Study Compares Growth Modulation Techniques for Fixed Flexion Contracture of the Knee

By: Maureen Leahy

Results of a study comparing two growth modulation techniques—tension band plates versus transphyseal screws—for treating fixed flexion contracture of the knee indicated that hardware migration occurred more often in the screws-only construct. The data are presented in Scientific Poster P0246, which was on display Tuesday and Wednesday in Academy Hall B.

“Growth modulation is a well-known method for the correction of pediatric lower extremity angular deformities in the coronal plane. Sagittal deformity correction has been reported but is less common,” said coauthor Philip McClure, MD.

“We compared two anterior distal femoral growth modulation methods for fixed flexion contracture of the knee: anteromedial/anterolateral tension band plates versus anteromedial/anterolateral retrograde transphyseal screws.”

Retrospective review

The authors retrospectively reviewed medical records on 26 patients (39 knees) who underwent insertion of either screws-only or tension band plate constructs into the anterior distal femoral hemiphysis to treat fixed flexion contracture. Patients for whom adequate pre- and postoperative radiographs were not available were excluded.

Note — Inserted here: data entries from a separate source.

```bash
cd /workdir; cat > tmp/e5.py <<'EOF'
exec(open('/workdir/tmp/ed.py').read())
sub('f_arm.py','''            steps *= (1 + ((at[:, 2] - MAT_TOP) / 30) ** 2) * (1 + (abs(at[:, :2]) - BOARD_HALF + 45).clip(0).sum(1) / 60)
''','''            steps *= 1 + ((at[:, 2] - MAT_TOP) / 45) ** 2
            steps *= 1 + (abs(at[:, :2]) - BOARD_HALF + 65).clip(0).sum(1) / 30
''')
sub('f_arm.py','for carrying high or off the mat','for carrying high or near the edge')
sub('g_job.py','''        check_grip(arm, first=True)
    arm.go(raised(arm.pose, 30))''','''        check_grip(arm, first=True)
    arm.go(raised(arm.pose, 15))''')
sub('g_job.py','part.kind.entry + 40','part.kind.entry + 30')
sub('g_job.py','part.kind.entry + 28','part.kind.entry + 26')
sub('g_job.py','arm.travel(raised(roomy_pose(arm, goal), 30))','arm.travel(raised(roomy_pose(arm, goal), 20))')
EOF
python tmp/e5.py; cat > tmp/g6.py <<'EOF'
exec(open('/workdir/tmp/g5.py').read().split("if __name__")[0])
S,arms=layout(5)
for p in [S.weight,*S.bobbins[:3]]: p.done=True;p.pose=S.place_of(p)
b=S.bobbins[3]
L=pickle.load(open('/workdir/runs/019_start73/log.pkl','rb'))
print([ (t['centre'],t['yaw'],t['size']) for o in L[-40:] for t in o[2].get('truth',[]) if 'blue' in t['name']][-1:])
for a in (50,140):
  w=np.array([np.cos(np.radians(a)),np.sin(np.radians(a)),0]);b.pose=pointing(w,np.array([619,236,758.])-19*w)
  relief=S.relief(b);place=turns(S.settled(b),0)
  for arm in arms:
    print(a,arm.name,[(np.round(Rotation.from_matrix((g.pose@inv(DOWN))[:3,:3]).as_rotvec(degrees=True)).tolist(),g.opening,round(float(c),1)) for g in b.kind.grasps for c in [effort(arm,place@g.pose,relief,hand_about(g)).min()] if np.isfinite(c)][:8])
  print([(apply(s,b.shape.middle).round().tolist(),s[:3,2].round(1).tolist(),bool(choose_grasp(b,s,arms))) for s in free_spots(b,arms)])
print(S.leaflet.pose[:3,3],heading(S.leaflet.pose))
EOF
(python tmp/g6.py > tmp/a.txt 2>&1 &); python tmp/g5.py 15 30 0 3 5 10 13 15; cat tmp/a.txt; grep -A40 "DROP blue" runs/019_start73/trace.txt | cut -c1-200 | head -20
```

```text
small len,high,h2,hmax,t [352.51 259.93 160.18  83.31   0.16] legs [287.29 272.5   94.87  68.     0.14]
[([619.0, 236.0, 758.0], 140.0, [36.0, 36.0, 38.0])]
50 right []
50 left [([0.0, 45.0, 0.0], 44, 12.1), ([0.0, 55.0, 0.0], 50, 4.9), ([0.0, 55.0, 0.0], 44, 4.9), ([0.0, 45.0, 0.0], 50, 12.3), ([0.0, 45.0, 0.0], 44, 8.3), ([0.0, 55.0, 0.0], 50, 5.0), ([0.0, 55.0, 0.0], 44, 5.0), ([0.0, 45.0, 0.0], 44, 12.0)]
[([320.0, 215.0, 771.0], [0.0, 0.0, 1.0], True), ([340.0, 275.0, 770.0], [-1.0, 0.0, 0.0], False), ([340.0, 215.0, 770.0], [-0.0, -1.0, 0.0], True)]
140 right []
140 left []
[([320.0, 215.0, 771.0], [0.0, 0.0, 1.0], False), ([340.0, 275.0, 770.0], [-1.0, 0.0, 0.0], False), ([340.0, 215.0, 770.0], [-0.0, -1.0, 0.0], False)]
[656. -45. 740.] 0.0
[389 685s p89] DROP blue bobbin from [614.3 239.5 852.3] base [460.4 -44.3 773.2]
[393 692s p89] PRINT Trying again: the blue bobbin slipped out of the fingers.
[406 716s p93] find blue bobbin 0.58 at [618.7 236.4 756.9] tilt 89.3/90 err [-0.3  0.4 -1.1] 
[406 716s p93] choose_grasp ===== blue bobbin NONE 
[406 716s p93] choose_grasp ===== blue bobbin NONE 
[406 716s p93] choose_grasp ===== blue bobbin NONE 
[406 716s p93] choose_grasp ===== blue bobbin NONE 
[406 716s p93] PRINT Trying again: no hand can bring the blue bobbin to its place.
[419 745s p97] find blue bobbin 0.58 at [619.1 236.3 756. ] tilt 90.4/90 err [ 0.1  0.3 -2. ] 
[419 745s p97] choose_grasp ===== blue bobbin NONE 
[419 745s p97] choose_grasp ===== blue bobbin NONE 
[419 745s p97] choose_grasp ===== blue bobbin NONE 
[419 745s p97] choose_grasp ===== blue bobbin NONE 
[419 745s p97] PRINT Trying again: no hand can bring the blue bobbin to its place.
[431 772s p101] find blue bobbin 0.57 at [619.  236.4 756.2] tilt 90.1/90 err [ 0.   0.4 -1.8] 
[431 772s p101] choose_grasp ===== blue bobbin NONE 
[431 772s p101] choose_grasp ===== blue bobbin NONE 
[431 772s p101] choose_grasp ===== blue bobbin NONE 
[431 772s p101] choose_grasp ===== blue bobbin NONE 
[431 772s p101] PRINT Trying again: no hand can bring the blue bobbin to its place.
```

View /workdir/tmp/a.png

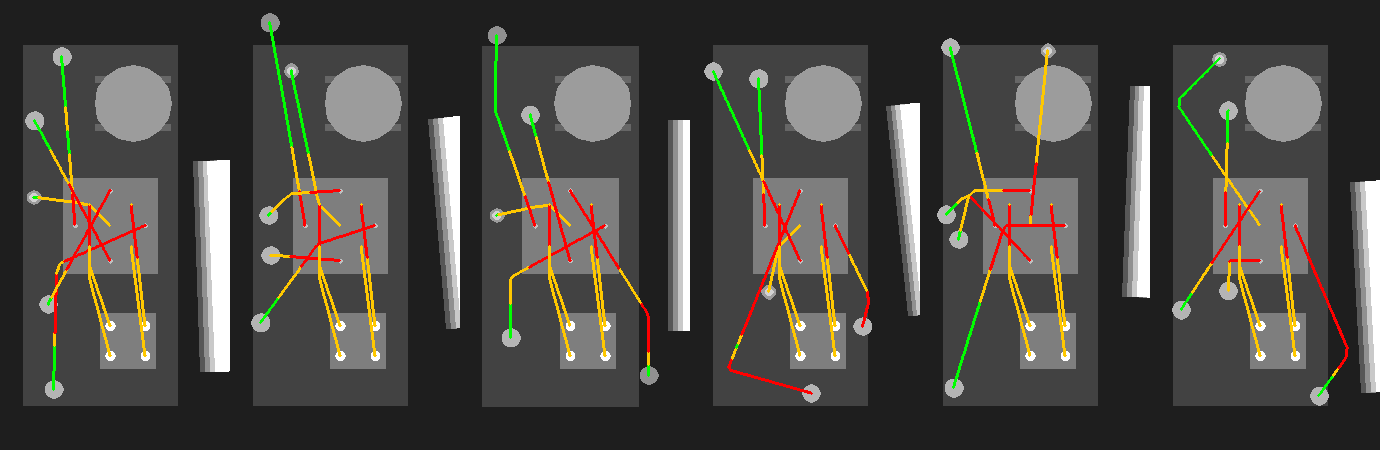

Overall, 20 patients (average age: 10.7 years; 29 knees) met the inclusion criteria. Among them, nine patients (13 knees) were treated with an anterior tension band plate construct and 11 patients (16 knees) were treated with a screws-only construct.

Preoperative sagittal plane joint orientation angles were evaluated in all patients and again at an average follow-up of 45 months (range: 10–96 months). Incidences of hardware failure and/or migration were also noted.

The researchers found that hardware migration occurred in one of 13 knees treated with a tension band plate and in nine of 16 knees treated with a screws-only construct (P = 0.008). Improvement in sagittal alignment occurred in both groups.

In addition, statistically significant changes were noted in the posterior distal femoral angle in the tension band plate group (P = 0.009) but not in the screws-only group (P = 0.181). There was no significant change in the posterior proximal tibial angle in either group.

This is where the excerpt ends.